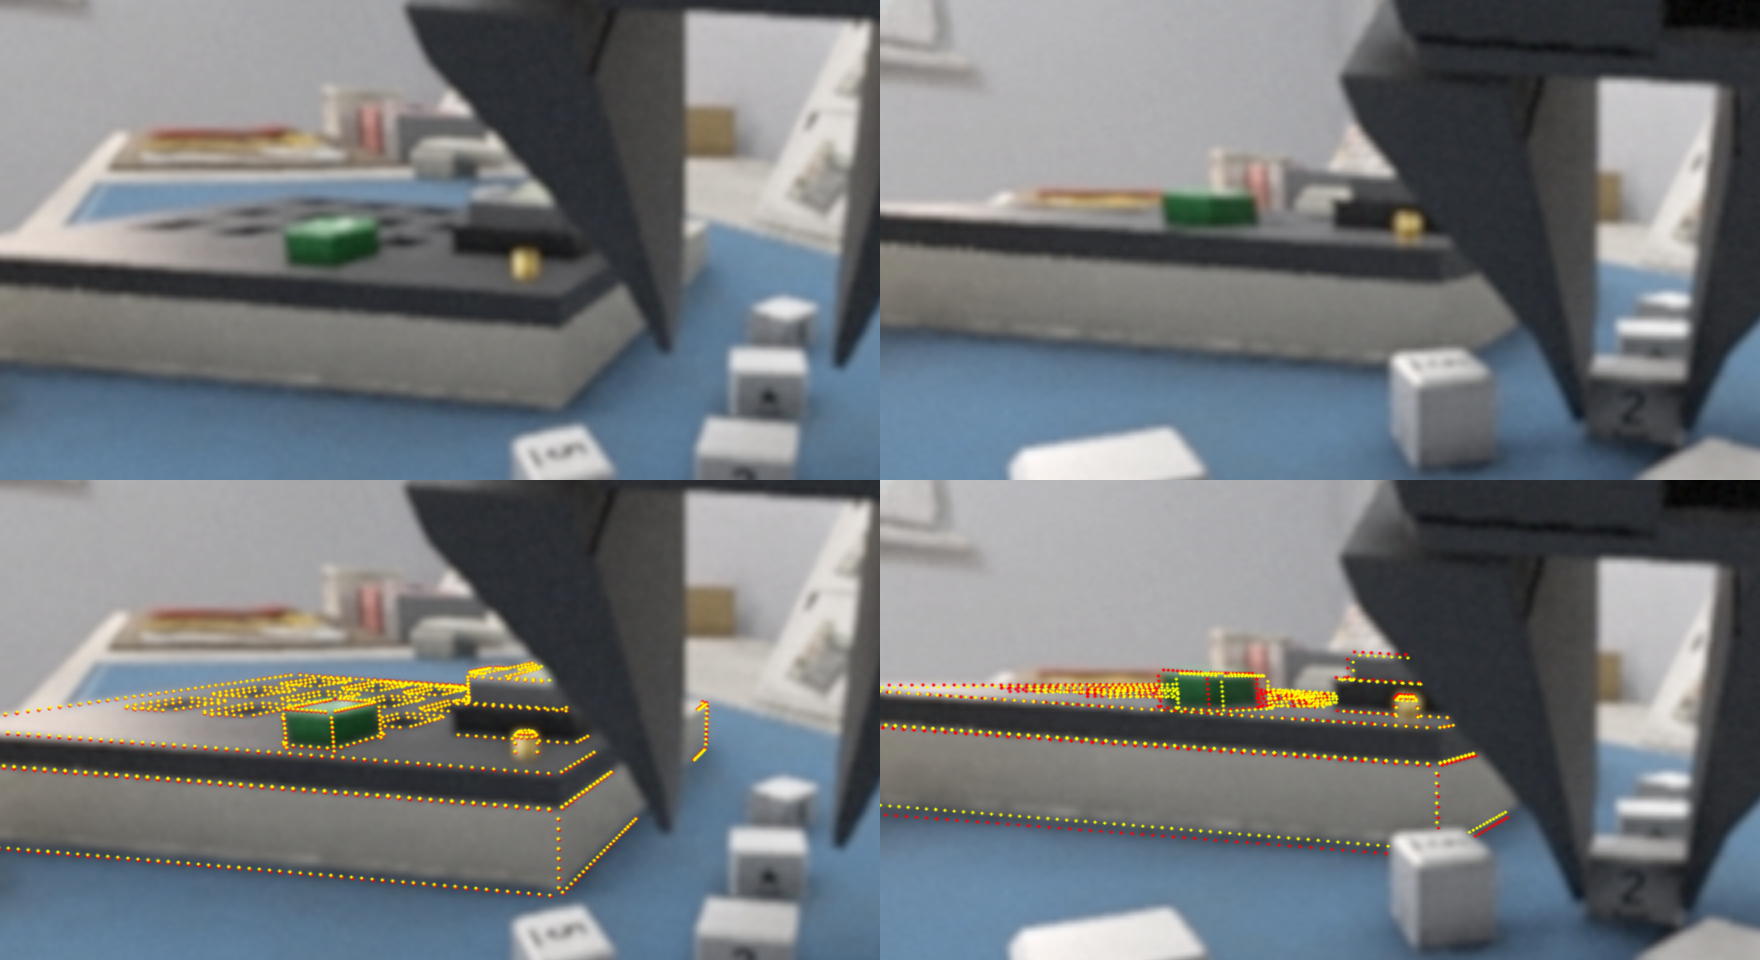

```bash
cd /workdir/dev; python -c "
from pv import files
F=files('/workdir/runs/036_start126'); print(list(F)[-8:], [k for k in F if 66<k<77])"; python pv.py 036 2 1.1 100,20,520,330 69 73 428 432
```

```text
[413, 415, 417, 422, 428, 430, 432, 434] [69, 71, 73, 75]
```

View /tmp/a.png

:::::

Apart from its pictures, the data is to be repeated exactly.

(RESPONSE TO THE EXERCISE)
```bash
cd /workdir/dev; python -c "
from pv import files
F=files('/workdir/runs/036_start126'); print(list(F)[-8:], [k for k in F if 66<k<77])"; python pv.py 036 2 1.1 100,20,520,330 69 73 428 432
```

```text
[413, 415, 417, 422, 428, 430, 432, 434] [69, 71, 73, 75]
```

View /tmp/a.png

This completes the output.